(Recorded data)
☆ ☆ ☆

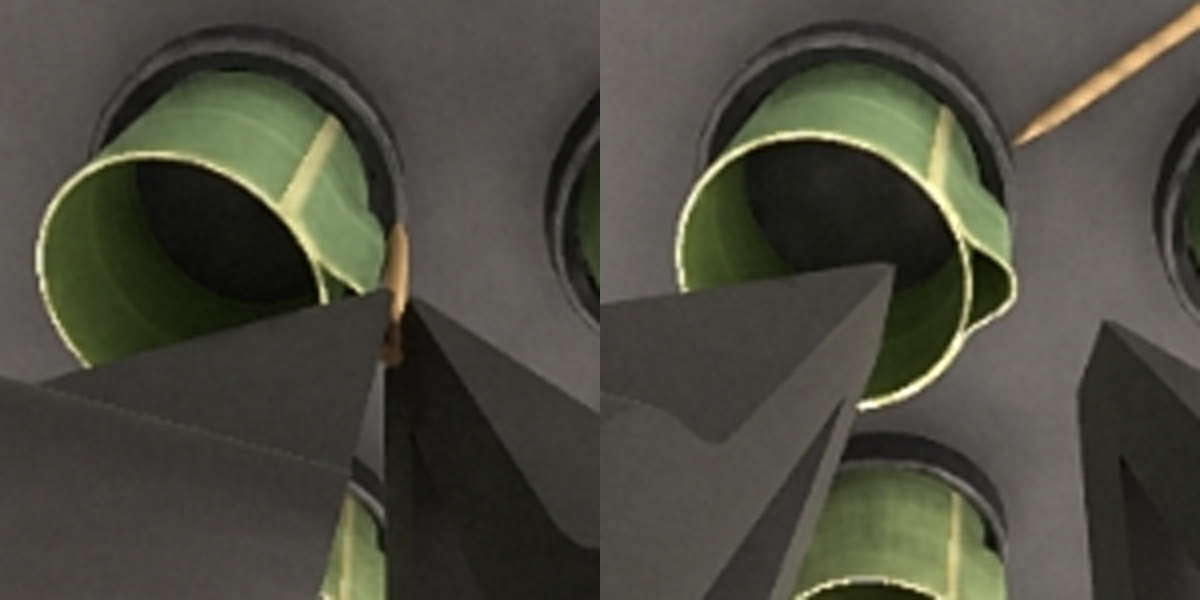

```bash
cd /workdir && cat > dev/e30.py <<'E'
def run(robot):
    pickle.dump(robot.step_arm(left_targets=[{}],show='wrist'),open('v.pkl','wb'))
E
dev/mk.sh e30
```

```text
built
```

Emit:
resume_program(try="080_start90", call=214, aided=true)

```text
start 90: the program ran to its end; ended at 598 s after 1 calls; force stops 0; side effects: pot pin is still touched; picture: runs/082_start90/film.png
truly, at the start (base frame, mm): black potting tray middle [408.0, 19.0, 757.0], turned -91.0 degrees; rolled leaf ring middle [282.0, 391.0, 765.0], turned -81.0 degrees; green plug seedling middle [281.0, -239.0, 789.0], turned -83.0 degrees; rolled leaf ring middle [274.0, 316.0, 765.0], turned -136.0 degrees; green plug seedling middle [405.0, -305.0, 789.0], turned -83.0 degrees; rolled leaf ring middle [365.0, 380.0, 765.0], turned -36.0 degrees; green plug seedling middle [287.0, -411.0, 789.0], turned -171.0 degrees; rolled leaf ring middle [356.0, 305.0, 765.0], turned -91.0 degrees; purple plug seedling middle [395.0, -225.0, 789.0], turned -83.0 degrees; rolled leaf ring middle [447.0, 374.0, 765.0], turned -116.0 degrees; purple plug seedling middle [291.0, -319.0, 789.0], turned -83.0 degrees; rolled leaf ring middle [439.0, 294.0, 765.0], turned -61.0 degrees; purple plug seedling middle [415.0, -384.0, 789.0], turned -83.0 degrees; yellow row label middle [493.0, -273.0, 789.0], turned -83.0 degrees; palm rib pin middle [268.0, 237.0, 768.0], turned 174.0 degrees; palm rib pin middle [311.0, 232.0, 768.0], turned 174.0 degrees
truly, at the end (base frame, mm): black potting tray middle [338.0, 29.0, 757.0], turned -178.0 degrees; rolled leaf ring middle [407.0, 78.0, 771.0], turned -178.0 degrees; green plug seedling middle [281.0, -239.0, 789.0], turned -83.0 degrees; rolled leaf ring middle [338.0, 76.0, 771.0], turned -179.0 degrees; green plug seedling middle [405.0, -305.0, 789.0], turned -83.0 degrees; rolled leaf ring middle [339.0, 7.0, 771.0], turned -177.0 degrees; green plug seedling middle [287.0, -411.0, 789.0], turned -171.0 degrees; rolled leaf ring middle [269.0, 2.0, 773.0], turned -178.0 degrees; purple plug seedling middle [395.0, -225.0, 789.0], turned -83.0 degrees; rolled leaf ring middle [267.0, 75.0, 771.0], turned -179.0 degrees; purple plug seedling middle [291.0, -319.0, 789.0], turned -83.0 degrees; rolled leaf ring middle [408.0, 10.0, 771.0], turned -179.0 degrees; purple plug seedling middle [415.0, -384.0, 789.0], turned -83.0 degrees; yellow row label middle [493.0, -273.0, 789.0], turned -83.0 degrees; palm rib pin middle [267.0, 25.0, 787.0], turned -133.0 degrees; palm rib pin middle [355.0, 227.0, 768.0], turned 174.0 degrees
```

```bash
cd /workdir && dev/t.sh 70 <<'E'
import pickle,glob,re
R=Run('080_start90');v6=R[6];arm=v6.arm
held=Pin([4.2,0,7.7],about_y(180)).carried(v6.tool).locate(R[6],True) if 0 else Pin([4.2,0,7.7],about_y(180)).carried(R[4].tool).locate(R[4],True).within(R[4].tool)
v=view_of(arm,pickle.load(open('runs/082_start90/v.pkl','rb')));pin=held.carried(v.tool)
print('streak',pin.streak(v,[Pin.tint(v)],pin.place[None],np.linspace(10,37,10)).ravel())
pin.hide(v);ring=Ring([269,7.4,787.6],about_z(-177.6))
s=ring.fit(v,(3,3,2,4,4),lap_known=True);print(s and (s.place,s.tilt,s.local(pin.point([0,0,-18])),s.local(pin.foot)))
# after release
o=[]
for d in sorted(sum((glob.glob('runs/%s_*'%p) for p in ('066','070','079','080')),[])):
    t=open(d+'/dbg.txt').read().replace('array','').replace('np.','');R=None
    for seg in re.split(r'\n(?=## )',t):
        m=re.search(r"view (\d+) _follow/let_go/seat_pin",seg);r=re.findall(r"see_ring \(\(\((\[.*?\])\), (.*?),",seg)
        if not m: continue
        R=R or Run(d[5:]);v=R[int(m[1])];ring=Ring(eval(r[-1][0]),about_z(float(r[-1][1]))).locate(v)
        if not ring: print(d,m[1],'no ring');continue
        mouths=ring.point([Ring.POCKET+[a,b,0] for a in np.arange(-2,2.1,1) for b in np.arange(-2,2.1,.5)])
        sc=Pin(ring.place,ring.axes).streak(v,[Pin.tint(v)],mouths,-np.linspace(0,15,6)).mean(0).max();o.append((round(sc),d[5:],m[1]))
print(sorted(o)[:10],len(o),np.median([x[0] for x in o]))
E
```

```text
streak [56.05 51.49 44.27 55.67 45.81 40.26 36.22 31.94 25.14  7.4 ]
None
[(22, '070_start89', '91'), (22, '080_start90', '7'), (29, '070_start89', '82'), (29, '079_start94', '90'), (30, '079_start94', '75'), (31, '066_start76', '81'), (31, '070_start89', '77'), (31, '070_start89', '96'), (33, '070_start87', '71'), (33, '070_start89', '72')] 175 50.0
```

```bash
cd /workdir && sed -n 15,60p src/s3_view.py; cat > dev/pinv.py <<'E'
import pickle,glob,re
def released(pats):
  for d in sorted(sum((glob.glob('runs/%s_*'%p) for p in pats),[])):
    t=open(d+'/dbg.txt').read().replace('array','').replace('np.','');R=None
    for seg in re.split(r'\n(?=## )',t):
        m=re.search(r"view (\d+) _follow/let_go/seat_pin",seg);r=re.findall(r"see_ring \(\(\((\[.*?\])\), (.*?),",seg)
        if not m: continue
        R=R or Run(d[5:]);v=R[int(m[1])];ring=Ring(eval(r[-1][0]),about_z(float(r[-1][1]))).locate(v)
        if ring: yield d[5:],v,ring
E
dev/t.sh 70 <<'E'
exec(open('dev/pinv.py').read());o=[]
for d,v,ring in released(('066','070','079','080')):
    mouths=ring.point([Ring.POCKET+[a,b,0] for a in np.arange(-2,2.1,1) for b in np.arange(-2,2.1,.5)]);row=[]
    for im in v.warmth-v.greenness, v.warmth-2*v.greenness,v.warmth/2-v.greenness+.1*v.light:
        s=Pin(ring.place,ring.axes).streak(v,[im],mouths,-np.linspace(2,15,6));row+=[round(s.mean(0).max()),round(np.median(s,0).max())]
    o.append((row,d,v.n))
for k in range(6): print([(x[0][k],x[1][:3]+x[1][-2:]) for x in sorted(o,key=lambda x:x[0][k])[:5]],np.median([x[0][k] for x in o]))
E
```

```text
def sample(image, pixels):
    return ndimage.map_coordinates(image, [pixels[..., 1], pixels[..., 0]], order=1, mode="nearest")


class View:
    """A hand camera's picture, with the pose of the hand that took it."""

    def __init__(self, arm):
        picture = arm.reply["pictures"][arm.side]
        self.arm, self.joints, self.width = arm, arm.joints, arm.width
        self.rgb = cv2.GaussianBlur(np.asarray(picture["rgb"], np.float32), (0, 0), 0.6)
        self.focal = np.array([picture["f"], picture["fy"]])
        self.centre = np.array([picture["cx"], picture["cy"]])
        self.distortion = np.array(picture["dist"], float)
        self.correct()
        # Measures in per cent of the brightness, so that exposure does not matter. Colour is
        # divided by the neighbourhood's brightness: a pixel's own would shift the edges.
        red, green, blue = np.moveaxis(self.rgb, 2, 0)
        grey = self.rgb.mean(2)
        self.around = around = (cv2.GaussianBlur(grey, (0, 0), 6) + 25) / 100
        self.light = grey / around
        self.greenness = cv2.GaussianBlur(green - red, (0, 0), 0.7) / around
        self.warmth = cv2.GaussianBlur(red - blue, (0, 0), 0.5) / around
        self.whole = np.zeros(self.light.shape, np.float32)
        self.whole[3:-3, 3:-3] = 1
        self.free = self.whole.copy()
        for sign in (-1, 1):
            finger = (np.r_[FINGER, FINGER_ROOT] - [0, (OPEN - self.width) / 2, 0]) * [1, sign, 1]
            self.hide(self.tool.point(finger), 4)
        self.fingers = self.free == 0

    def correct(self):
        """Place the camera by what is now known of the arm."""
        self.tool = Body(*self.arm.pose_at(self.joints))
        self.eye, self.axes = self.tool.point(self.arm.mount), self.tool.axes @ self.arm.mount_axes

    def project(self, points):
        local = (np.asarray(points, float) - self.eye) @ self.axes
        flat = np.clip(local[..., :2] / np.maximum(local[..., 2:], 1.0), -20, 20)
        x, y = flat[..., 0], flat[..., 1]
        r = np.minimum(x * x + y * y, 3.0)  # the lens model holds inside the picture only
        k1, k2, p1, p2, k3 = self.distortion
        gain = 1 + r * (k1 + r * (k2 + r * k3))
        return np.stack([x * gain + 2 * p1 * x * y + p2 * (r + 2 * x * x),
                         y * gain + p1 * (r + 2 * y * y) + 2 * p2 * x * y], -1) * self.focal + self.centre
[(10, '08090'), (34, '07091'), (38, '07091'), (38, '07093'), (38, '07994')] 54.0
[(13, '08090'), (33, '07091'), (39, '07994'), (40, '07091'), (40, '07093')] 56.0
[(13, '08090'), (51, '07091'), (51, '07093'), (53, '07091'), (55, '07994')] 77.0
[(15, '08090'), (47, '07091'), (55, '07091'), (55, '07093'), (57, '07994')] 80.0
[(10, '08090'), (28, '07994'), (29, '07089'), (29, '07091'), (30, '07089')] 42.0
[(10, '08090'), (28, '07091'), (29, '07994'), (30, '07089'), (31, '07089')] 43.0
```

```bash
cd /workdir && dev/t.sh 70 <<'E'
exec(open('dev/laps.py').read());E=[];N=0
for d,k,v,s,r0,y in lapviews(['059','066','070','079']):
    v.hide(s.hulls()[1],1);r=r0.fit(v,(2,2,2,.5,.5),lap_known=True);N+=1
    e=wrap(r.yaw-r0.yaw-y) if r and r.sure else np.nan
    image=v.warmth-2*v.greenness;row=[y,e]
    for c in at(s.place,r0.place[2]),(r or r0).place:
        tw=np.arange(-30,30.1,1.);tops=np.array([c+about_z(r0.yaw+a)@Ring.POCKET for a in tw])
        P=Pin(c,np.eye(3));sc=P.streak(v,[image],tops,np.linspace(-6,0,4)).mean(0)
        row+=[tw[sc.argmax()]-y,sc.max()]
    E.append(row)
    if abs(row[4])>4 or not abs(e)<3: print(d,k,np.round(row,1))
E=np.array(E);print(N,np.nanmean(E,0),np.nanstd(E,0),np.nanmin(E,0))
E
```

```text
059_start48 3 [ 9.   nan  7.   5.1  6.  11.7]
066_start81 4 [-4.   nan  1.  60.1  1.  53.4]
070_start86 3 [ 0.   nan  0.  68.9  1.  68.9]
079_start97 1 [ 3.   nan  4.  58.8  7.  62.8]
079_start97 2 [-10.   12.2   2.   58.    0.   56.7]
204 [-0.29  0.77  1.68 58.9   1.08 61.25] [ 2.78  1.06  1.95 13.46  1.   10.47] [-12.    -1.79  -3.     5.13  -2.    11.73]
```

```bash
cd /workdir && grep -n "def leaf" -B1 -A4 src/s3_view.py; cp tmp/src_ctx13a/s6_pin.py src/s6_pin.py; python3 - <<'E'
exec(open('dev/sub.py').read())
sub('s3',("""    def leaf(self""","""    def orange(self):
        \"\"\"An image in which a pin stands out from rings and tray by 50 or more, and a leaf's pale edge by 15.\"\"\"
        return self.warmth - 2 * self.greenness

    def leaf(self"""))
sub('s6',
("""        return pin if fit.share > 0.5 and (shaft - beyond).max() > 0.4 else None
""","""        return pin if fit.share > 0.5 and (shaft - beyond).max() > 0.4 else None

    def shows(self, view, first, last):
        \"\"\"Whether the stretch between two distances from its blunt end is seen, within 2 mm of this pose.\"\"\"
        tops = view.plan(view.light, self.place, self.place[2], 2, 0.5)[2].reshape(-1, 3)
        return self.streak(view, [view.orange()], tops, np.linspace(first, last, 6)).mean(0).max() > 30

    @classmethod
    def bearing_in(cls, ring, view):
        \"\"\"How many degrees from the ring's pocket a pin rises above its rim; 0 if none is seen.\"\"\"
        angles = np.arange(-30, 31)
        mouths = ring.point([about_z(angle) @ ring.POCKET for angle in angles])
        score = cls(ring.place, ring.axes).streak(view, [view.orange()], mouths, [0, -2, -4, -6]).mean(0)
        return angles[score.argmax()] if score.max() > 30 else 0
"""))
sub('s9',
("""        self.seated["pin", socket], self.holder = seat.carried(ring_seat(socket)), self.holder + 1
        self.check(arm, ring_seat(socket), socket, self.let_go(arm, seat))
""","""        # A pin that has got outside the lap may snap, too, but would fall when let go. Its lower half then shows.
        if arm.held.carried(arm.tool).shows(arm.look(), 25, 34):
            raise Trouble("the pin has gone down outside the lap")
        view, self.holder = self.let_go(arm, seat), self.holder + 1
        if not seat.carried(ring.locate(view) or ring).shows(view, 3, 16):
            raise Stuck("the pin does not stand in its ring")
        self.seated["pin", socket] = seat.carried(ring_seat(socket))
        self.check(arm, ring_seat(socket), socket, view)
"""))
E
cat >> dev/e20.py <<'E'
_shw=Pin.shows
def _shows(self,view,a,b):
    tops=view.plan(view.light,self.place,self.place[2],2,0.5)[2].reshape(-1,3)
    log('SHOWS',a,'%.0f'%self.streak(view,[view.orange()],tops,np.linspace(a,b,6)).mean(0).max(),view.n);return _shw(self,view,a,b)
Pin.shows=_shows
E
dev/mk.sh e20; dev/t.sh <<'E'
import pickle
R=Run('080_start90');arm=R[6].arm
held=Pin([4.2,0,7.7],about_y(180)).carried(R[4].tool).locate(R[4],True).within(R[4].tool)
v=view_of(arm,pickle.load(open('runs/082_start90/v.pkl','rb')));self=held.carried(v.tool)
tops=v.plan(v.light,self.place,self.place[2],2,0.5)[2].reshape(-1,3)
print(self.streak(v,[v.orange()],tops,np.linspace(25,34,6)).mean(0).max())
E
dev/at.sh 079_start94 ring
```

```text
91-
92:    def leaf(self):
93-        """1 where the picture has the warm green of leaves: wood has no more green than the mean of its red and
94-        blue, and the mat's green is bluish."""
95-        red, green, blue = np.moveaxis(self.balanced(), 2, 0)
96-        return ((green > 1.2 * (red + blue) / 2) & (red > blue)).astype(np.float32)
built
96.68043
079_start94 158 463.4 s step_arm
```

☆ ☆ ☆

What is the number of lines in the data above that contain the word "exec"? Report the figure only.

3